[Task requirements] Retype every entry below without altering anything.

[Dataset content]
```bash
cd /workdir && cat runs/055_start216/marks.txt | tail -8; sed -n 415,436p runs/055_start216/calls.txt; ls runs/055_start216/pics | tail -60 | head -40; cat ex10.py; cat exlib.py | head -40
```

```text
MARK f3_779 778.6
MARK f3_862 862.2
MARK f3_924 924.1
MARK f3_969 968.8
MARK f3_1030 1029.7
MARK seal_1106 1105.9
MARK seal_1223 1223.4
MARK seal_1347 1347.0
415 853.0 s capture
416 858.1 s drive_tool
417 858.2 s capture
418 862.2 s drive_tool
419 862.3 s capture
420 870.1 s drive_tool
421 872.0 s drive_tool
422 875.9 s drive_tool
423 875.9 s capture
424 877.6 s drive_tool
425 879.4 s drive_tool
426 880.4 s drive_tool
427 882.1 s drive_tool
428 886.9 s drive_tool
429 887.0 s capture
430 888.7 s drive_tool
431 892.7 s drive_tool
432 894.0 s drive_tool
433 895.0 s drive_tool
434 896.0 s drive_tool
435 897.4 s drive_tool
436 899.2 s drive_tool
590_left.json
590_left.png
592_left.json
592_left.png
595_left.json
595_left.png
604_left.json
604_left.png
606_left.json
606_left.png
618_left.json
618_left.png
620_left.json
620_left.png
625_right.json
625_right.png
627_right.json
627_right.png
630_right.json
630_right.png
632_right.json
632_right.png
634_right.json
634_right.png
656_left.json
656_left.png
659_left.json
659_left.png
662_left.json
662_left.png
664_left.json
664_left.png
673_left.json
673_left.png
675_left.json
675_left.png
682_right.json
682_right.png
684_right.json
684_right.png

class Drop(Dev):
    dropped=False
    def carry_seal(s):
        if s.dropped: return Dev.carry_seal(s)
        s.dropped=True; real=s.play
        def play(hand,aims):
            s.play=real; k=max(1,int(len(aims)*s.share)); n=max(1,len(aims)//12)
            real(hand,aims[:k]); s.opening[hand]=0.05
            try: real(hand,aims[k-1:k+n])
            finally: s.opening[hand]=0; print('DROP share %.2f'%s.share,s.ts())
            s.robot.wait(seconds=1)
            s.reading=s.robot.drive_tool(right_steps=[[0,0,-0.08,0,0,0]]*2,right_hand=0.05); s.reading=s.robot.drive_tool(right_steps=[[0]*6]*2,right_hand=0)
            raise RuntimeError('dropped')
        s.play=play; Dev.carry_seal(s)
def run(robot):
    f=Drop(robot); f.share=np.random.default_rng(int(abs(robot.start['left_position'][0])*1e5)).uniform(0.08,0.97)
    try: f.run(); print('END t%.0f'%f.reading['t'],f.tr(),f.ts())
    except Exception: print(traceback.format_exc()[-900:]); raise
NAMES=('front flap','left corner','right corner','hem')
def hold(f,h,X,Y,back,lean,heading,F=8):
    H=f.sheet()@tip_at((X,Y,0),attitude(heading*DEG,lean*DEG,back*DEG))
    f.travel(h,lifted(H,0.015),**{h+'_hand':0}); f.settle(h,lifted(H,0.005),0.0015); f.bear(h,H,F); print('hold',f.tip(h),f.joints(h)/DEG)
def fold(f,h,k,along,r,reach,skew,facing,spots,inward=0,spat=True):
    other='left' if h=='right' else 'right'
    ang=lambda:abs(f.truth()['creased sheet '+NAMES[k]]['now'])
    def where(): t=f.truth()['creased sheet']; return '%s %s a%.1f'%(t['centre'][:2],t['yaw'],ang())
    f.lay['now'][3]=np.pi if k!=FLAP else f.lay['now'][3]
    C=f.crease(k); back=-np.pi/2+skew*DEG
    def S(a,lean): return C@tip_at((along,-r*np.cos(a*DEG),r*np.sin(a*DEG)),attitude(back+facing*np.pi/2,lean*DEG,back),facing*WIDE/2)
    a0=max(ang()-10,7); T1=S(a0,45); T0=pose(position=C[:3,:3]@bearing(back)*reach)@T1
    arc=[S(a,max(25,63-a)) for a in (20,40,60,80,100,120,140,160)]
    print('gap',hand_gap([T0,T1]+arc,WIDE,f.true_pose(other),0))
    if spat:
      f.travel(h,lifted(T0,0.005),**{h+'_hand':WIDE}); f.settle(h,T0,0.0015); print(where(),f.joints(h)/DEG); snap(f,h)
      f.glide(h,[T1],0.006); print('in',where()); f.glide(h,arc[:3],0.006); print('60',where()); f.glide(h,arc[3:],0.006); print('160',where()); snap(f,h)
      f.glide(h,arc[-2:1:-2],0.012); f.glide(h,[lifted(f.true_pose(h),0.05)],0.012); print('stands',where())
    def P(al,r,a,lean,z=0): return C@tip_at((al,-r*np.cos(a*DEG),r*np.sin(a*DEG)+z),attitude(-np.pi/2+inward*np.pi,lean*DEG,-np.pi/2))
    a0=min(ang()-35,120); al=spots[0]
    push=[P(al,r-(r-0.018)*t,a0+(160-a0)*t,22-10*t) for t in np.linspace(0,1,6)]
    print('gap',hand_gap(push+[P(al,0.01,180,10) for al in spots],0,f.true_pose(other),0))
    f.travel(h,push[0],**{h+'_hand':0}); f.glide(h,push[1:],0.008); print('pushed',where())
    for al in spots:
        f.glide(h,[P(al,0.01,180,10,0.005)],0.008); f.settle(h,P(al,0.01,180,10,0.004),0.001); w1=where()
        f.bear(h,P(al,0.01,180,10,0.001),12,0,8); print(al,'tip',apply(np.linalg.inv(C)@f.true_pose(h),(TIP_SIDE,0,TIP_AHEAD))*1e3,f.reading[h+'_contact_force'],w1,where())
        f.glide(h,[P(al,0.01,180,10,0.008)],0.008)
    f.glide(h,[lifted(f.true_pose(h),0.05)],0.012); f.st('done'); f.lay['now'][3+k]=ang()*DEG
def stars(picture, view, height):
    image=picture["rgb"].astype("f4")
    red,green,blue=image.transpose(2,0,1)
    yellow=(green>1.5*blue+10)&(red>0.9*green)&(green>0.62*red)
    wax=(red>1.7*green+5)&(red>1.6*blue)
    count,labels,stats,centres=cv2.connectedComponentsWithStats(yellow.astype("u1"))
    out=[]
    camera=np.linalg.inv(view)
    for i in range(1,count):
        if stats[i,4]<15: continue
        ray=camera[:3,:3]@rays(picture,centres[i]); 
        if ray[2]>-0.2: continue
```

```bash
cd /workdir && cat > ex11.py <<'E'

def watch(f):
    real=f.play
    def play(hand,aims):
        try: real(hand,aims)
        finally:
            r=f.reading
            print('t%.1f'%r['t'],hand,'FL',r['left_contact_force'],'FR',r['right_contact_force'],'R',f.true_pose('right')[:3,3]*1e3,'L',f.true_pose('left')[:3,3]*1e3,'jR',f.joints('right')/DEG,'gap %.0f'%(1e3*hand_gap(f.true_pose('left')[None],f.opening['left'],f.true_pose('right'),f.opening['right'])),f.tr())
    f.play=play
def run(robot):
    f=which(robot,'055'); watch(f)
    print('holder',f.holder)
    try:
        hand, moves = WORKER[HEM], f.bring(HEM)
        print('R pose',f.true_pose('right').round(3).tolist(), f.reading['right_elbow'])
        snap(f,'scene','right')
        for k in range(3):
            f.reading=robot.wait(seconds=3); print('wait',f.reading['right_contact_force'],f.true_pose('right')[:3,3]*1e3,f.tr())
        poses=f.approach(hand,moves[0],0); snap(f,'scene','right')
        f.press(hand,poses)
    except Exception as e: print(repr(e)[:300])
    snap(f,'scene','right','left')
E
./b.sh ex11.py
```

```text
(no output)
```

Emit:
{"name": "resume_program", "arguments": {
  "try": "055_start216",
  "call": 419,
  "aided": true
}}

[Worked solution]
```bash
cd /workdir && cat runs/055_start216/marks.txt | tail -8; sed -n 415,436p runs/055_start216/calls.txt; ls runs/055_start216/pics | tail -60 | head -40; cat ex10.py; cat exlib.py | head -40
```

```text
MARK f3_779 778.6
MARK f3_862 862.2
MARK f3_924 924.1
MARK f3_969 968.8
MARK f3_1030 1029.7
MARK seal_1106 1105.9
MARK seal_1223 1223.4
MARK seal_1347 1347.0
415 853.0 s capture
416 858.1 s drive_tool
417 858.2 s capture
418 862.2 s drive_tool
419 862.3 s capture
420 870.1 s drive_tool
421 872.0 s drive_tool
422 875.9 s drive_tool
423 875.9 s capture
424 877.6 s drive_tool
425 879.4 s drive_tool
426 880.4 s drive_tool
427 882.1 s drive_tool
428 886.9 s drive_tool
429 887.0 s capture
430 888.7 s drive_tool
431 892.7 s drive_tool
432 894.0 s drive_tool
433 895.0 s drive_tool
434 896.0 s drive_tool
435 897.4 s drive_tool
436 899.2 s drive_tool
590_left.json
590_left.png
592_left.json
592_left.png
595_left.json
595_left.png
604_left.json
604_left.png
606_left.json
606_left.png
618_left.json
618_left.png
620_left.json
620_left.png
625_right.json
625_right.png
627_right.json
627_right.png
630_right.json
630_right.png
632_right.json
632_right.png
634_right.json
634_right.png
656_left.json
656_left.png
659_left.json
659_left.png
662_left.json
662_left.png
664_left.json
664_left.png
673_left.json
673_left.png
675_left.json
675_left.png
682_right.json
682_right.png
684_right.json
684_right.png

class Drop(Dev):
    dropped=False
    def carry_seal(s):
        if s.dropped: return Dev.carry_seal(s)
        s.dropped=True; real=s.play
        def play(hand,aims):
            s.play=real; k=max(1,int(len(aims)*s.share)); n=max(1,len(aims)//12)
            real(hand,aims[:k]); s.opening[hand]=0.05
            try: real(hand,aims[k-1:k+n])
            finally: s.opening[hand]=0; print('DROP share %.2f'%s.share,s.ts())
            s.robot.wait(seconds=1)
            s.reading=s.robot.drive_tool(right_steps=[[0,0,-0.08,0,0,0]]*2,right_hand=0.05); s.reading=s.robot.drive_tool(right_steps=[[0]*6]*2,right_hand=0)
            raise RuntimeError('dropped')
        s.play=play; Dev.carry_seal(s)
def run(robot):
    f=Drop(robot); f.share=np.random.default_rng(int(abs(robot.start['left_position'][0])*1e5)).uniform(0.08,0.97)
    try: f.run(); print('END t%.0f'%f.reading['t'],f.tr(),f.ts())
    except Exception: print(traceback.format_exc()[-900:]); raise
NAMES=('front flap','left corner','right corner','hem')
def hold(f,h,X,Y,back,lean,heading,F=8):
    H=f.sheet()@tip_at((X,Y,0),attitude(heading*DEG,lean*DEG,back*DEG))
    f.travel(h,lifted(H,0.015),**{h+'_hand':0}); f.settle(h,lifted(H,0.005),0.0015); f.bear(h,H,F); print('hold',f.tip(h),f.joints(h)/DEG)
def fold(f,h,k,along,r,reach,skew,facing,spots,inward=0,spat=True):
    other='left' if h=='right' else 'right'
    ang=lambda:abs(f.truth()['creased sheet '+NAMES[k]]['now'])
    def where(): t=f.truth()['creased sheet']; return '%s %s a%.1f'%(t['centre'][:2],t['yaw'],ang())
    f.lay['now'][3]=np.pi if k!=FLAP else f.lay['now'][3]
    C=f.crease(k); back=-np.pi/2+skew*DEG
    def S(a,lean): return C@tip_at((along,-r*np.cos(a*DEG),r*np.sin(a*DEG)),attitude(back+facing*np.pi/2,lean*DEG,back),facing*WIDE/2)
    a0=max(ang()-10,7); T1=S(a0,45); T0=pose(position=C[:3,:3]@bearing(back)*reach)@T1
    arc=[S(a,max(25,63-a)) for a in (20,40,60,80,100,120,140,160)]
    print('gap',hand_gap([T0,T1]+arc,WIDE,f.true_pose(other),0))
    if spat:
      f.travel(h,lifted(T0,0.005),**{h+'_hand':WIDE}); f.settle(h,T0,0.0015); print(where(),f.joints(h)/DEG); snap(f,h)
      f.glide(h,[T1],0.006); print('in',where()); f.glide(h,arc[:3],0.006); print('60',where()); f.glide(h,arc[3:],0.006); print('160',where()); snap(f,h)
      f.glide(h,arc[-2:1:-2],0.012); f.glide(h,[lifted(f.true_pose(h),0.05)],0.012); print('stands',where())
    def P(al,r,a,lean,z=0): return C@tip_at((al,-r*np.cos(a*DEG),r*np.sin(a*DEG)+z),attitude(-np.pi/2+inward*np.pi,lean*DEG,-np.pi/2))
    a0=min(ang()-35,120); al=spots[0]
    push=[P(al,r-(r-0.018)*t,a0+(160-a0)*t,22-10*t) for t in np.linspace(0,1,6)]
    print('gap',hand_gap(push+[P(al,0.01,180,10) for al in spots],0,f.true_pose(other),0))
    f.travel(h,push[0],**{h+'_hand':0}); f.glide(h,push[1:],0.008); print('pushed',where())
    for al in spots:
        f.glide(h,[P(al,0.01,180,10,0.005)],0.008); f.settle(h,P(al,0.01,180,10,0.004),0.001); w1=where()
        f.bear(h,P(al,0.01,180,10,0.001),12,0,8); print(al,'tip',apply(np.linalg.inv(C)@f.true_pose(h),(TIP_SIDE,0,TIP_AHEAD))*1e3,f.reading[h+'_contact_force'],w1,where())
        f.glide(h,[P(al,0.01,180,10,0.008)],0.008)
    f.glide(h,[lifted(f.true_pose(h),0.05)],0.012); f.st('done'); f.lay['now'][3+k]=ang()*DEG
def stars(picture, view, height):
    image=picture["rgb"].astype("f4")
    red,green,blue=image.transpose(2,0,1)
    yellow=(green>1.5*blue+10)&(red>0.9*green)&(green>0.62*red)
    wax=(red>1.7*green+5)&(red>1.6*blue)
    count,labels,stats,centres=cv2.connectedComponentsWithStats(yellow.astype("u1"))
    out=[]
    camera=np.linalg.inv(view)
    for i in range(1,count):
        if stats[i,4]<15: continue
        ray=camera[:3,:3]@rays(picture,centres[i]); 
        if ray[2]>-0.2: continue
```

```bash
cd /workdir && cat > ex11.py <<'E'

def watch(f):
    real=f.play
    def play(hand,aims):
        try: real(hand,aims)
        finally:
            r=f.reading
            print('t%.1f'%r['t'],hand,'FL',r['left_contact_force'],'FR',r['right_contact_force'],'R',f.true_pose('right')[:3,3]*1e3,'L',f.true_pose('left')[:3,3]*1e3,'jR',f.joints('right')/DEG,'gap %.0f'%(1e3*hand_gap(f.true_pose('left')[None],f.opening['left'],f.true_pose('right'),f.opening['right'])),f.tr())
    f.play=play
def run(robot):
    f=which(robot,'055'); watch(f)
    print('holder',f.holder)
    try:
        hand, moves = WORKER[HEM], f.bring(HEM)
        print('R pose',f.true_pose('right').round(3).tolist(), f.reading['right_elbow'])
        snap(f,'scene','right')
        for k in range(3):
            f.reading=robot.wait(seconds=3); print('wait',f.reading['right_contact_force'],f.true_pose('right')[:3,3]*1e3,f.tr())
        poses=f.approach(hand,moves[0],0); snap(f,'scene','right')
        f.press(hand,poses)
    except Exception as e: print(repr(e)[:300])
    snap(f,'scene','right','left')
E
./b.sh ex11.py
```

```text
(no output)
```

Emit:
{"name": "resume_program", "arguments": {
  "try": "055_start216",
  "call": 419,
  "aided": true
}}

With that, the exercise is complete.